RICHMOND, Va. — Irvo Otieno, a 28-year-old Black man whose death last month at a Virginia mental hospital has sparked outrage and led to second-degree murder charges against 10 defendants, died of “positional and mechanical asphyxia with restraints,” a medical examiner’s office said Monday.


Arkuie Williams, the administrative deputy in the state Office of the Chief Medical Examiner, confirmed the cause of death findings to The Associated Press after attorneys for Otieno’s family first shared them in a statement.


The manner of death was homicide, Williams wrote in an email.

Otieno, who struggled with mental illness, died March 6 after he was pinned to the floor while being admitted to Central State Hospital in Dinwiddie County.

Video released earlier this month showed sheriff’s deputies and hospital employees restraining a handcuffed and shackled Otieno for about 20 minutes after he was forcibly led into a hospital room. For much of that time, Otieno was prone on the floor, pinned by a group so large it blocked the camera’s view of him at times.


Personnel who realized he appeared limp and lifeless eventually began resuscitation efforts, the video showed. Otieno’s family and their attorneys have said he posed no danger and was simply trying to breathe.

“The official cause and manner of death is not surprising to us as it corroborates what the world witnessed in the video,” family attorneys Ben Crump and Mark Krudys said in a statement. “In a chilling parallel to George Floyd’s killing, Irvo was held down and excessively restrained to death, when he should have been provided medical help and compassion. It is tragic that yet another life has been lost to this malicious and deadly restraint technique.”
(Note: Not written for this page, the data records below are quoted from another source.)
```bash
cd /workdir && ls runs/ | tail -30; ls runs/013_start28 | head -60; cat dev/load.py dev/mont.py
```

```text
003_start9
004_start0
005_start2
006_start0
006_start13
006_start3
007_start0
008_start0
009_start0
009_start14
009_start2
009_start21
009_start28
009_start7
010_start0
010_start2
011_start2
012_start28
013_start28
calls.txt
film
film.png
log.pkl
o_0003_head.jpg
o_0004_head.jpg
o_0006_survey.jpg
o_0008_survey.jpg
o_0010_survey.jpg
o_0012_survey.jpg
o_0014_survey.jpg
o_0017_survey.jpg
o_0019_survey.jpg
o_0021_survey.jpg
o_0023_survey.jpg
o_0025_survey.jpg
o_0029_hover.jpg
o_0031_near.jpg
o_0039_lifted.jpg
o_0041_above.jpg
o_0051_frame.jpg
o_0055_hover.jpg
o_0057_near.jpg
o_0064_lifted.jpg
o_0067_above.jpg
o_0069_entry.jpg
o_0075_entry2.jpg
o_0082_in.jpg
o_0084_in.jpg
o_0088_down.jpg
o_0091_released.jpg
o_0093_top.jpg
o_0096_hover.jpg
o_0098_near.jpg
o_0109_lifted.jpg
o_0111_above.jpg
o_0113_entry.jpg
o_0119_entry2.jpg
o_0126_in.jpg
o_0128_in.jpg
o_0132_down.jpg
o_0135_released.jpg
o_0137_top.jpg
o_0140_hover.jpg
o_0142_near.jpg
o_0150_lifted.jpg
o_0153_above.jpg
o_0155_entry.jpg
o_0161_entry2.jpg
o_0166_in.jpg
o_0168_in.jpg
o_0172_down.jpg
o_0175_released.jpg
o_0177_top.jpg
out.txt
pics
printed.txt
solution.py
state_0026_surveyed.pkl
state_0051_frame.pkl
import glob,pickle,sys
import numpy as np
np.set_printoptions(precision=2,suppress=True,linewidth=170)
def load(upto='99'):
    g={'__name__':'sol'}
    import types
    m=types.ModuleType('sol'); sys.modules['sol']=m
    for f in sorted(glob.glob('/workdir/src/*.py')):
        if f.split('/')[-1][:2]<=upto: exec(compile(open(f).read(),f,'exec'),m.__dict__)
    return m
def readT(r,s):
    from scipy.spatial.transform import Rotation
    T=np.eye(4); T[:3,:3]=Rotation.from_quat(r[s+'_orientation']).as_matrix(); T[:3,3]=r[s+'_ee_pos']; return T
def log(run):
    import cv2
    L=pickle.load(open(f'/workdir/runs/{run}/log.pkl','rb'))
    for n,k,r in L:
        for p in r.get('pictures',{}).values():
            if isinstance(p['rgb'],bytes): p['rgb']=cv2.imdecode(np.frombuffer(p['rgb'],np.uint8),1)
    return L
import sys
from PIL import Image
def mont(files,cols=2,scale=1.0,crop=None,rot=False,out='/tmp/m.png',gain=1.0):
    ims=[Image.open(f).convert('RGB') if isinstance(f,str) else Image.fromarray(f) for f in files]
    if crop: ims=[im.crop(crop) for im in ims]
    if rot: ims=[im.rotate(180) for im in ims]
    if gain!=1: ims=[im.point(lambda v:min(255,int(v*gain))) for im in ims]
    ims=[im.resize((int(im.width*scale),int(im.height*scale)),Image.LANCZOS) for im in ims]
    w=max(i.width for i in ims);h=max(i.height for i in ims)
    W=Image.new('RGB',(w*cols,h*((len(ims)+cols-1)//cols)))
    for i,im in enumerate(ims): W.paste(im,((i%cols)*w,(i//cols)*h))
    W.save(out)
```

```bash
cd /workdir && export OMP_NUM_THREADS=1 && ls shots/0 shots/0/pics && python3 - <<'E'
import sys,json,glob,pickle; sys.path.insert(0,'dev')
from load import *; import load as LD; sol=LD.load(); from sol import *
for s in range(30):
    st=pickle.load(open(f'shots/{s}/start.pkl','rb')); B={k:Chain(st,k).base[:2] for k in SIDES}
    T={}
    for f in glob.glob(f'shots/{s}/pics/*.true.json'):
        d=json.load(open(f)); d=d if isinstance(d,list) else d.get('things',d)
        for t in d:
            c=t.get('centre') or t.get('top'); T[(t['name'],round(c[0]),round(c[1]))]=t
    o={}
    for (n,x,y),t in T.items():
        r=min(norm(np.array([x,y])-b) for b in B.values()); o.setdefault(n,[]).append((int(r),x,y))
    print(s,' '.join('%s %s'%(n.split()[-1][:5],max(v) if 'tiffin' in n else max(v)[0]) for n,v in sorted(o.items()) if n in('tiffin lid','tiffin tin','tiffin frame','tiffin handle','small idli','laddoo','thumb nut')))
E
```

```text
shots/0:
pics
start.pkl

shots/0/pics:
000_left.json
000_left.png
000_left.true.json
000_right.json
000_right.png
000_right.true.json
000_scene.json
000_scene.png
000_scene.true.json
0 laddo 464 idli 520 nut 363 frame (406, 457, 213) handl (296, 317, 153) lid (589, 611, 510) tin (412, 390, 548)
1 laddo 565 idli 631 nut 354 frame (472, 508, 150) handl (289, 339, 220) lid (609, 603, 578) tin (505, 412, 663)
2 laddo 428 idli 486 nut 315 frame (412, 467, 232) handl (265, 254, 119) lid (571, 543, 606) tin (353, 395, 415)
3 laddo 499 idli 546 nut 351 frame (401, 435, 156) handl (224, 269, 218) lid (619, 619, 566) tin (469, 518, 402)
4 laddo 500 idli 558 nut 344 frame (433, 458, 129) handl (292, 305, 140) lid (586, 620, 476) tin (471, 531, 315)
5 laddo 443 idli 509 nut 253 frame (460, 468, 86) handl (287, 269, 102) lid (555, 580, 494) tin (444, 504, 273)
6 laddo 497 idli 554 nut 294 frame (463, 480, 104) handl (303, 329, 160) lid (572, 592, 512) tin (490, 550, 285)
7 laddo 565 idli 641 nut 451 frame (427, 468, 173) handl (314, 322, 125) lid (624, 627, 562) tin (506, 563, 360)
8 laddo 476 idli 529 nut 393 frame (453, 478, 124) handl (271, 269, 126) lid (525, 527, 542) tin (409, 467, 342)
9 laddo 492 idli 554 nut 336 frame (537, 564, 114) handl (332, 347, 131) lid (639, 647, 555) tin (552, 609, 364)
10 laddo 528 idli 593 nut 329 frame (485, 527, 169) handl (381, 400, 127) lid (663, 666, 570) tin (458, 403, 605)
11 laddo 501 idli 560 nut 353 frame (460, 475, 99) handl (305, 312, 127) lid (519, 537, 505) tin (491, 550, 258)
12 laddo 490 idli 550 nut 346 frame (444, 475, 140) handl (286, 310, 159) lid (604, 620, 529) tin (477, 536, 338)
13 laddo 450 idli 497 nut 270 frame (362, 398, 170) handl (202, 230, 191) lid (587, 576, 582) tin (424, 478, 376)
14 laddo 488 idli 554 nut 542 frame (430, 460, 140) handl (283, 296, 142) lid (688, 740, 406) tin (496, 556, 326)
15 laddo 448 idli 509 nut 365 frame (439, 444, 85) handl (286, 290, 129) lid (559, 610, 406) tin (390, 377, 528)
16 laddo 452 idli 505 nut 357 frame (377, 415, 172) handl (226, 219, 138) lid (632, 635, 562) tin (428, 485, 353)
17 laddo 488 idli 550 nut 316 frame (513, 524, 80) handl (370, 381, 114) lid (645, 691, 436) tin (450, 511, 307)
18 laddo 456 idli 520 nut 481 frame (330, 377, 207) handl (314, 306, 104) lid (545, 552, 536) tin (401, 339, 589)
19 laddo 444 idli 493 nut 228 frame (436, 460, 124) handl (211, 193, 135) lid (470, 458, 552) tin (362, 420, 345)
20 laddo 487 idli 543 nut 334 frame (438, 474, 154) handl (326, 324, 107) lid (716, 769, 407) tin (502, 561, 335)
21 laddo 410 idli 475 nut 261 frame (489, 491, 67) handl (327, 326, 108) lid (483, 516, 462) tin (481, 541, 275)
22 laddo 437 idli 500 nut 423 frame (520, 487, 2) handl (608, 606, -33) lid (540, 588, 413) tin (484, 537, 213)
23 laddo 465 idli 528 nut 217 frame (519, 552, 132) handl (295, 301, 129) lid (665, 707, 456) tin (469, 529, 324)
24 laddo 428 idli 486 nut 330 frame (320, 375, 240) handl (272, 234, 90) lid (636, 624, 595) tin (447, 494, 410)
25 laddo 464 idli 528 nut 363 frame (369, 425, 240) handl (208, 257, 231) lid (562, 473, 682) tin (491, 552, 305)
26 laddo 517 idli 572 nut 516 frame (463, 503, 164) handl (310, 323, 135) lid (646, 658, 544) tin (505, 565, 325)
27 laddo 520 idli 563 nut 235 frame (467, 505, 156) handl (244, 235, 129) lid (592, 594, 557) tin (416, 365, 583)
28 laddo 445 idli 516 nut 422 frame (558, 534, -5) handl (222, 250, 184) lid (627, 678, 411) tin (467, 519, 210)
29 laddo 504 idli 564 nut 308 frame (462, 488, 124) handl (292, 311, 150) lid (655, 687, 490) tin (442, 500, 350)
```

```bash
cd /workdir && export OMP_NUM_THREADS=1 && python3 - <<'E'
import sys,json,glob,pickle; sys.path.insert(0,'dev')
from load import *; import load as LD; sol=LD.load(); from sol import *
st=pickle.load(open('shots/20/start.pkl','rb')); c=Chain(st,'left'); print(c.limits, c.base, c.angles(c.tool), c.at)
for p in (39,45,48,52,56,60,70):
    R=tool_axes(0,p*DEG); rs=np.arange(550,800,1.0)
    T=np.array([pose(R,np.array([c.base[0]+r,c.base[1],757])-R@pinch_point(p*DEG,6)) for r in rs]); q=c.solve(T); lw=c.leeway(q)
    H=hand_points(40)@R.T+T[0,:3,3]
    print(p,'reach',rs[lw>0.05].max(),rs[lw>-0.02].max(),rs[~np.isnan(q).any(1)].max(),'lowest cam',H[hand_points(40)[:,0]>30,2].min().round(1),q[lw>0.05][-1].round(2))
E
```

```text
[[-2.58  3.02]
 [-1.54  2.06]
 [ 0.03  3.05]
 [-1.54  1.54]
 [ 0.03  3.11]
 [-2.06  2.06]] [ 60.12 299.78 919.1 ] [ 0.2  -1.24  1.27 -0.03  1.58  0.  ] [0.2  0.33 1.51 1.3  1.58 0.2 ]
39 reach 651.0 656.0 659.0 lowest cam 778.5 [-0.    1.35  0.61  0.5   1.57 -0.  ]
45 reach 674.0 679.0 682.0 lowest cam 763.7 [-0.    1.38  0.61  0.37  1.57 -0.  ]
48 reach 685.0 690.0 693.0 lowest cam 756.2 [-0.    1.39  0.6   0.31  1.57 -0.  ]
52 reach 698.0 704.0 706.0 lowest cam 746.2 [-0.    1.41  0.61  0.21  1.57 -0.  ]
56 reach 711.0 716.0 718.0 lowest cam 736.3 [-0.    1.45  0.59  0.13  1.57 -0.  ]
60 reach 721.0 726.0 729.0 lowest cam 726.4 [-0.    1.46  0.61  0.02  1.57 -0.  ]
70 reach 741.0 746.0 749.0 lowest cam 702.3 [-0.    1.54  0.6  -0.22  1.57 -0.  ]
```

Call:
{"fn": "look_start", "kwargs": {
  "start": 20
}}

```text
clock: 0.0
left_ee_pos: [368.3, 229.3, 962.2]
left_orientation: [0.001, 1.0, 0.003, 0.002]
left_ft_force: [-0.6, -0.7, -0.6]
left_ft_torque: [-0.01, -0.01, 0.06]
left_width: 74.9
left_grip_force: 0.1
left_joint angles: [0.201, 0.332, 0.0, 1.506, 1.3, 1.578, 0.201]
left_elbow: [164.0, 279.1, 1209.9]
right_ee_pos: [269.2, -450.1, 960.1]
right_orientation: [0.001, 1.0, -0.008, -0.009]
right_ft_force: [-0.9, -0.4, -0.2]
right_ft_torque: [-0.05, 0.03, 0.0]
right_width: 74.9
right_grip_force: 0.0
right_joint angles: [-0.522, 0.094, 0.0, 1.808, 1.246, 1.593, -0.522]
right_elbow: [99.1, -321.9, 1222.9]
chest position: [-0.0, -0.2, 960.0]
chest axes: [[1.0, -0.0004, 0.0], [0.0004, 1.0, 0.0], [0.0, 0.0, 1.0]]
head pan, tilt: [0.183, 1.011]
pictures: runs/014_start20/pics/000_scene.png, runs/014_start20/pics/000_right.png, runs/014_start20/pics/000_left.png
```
Seven deputies and three hospital workers have been charged with second-degree murder in Otieno’s death.


The local prosecutor who brought the charges has previously said in court that Otieno was smothered to death.

No additional information from the autopsy beyond the cause and manner of death can be released by the medical examiner’s office, Williams said.

Otieno was laid to rest last week. Civil rights leader the Rev. Al Sharpton and other speakers at his funeral said his death shows the need for mental health and policing reforms.

Otieno’s family and their attorneys have said Otieno was experiencing mental distress at the time of his initial encounter with law enforcement earlier this month, days before he was taken to the state hospital. He was first taken into police custody March 3, when he was transported to a local hospital for mental health treatment under an emergency custody order.


Police have said that while at the local hospital, he “became physically assaultive toward officers,” at which point they arrested him and took him to a local jail, something Otieno’s family says should never have happened given that he was in need of treatment. On the afternoon of March 6, he was transferred to the state hospital, which has a unit that provides care for people admitted from jails or by court order.

Some of the attorneys for the defendants charged in his death have said their clients were trying to restrain Otieno.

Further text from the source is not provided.